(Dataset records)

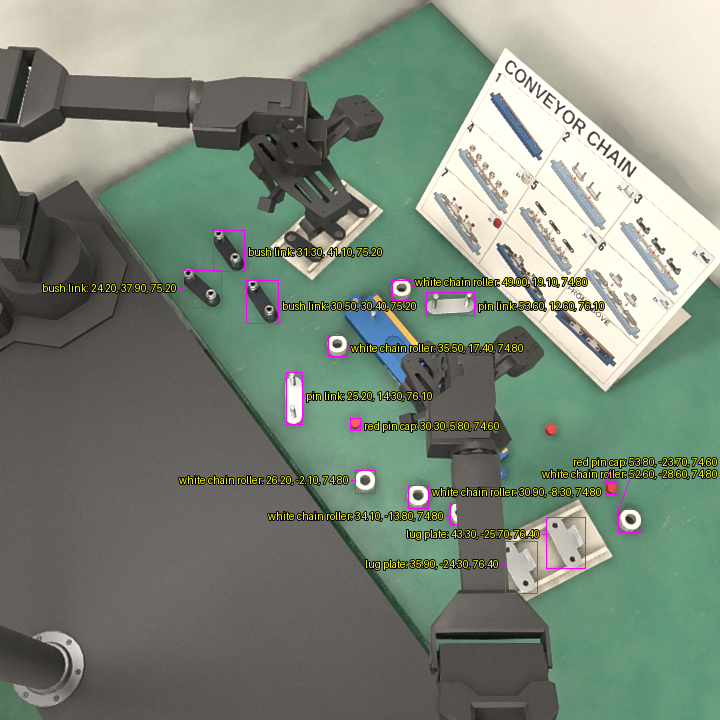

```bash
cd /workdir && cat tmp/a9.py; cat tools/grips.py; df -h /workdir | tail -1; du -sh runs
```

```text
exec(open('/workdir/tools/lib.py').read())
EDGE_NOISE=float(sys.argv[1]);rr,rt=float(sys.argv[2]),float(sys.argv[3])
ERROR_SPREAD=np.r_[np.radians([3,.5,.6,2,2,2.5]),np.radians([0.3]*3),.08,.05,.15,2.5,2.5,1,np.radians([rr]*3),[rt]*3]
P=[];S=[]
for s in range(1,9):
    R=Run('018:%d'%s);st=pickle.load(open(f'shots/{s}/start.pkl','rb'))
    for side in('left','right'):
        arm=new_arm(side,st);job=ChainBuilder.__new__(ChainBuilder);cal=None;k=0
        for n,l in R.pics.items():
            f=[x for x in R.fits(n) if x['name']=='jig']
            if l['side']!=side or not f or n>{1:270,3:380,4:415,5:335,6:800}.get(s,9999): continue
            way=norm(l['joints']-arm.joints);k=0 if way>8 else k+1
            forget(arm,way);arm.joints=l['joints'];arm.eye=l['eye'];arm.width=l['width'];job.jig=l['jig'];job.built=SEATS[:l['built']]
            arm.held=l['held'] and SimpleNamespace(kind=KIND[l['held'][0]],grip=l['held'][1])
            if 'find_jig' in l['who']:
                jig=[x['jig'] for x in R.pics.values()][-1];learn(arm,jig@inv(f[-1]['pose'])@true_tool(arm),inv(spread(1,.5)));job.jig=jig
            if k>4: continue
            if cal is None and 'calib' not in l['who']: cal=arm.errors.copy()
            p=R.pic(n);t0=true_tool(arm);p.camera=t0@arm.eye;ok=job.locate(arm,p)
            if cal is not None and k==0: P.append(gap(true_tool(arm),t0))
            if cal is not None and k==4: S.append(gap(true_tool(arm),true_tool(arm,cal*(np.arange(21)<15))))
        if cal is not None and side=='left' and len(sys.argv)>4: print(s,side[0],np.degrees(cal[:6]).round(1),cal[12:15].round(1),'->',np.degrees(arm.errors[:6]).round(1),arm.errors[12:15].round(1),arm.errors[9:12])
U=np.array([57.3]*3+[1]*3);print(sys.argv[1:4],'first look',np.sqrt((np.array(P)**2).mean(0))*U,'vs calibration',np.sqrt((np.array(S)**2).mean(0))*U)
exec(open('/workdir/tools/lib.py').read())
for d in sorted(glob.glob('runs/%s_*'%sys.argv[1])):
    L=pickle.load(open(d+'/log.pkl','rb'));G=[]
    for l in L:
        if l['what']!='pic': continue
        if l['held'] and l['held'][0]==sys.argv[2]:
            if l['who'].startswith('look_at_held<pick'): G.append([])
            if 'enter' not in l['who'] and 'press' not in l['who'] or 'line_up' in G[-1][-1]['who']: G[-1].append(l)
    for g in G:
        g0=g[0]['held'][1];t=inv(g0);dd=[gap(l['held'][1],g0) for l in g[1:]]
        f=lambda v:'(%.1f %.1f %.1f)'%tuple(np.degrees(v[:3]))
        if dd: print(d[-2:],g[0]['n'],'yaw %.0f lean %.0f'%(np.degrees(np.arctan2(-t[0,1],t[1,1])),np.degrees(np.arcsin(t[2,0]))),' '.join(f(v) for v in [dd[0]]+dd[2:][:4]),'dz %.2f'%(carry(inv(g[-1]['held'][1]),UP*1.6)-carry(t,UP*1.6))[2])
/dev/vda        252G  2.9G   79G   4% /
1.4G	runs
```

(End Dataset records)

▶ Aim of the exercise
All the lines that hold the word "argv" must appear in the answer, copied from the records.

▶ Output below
EDGE_NOISE=float(sys.argv[1]);rr,rt=float(sys.argv[2]),float(sys.argv[3])
        if cal is not None and side=='left' and len(sys.argv)>4: print(s,side[0],np.degrees(cal[:6]).round(1),cal[12:15].round(1),'->',np.degrees(arm.errors[:6]).round(1),arm.errors[12:15].round(1),arm.errors[9:12])
U=np.array([57.3]*3+[1]*3);print(sys.argv[1:4],'first look',np.sqrt((np.array(P)**2).mean(0))*U,'vs calibration',np.sqrt((np.array(S)**2).mean(0))*U)
for d in sorted(glob.glob('runs/%s_*'%sys.argv[1])):
        if l['held'] and l['held'][0]==sys.argv[2]:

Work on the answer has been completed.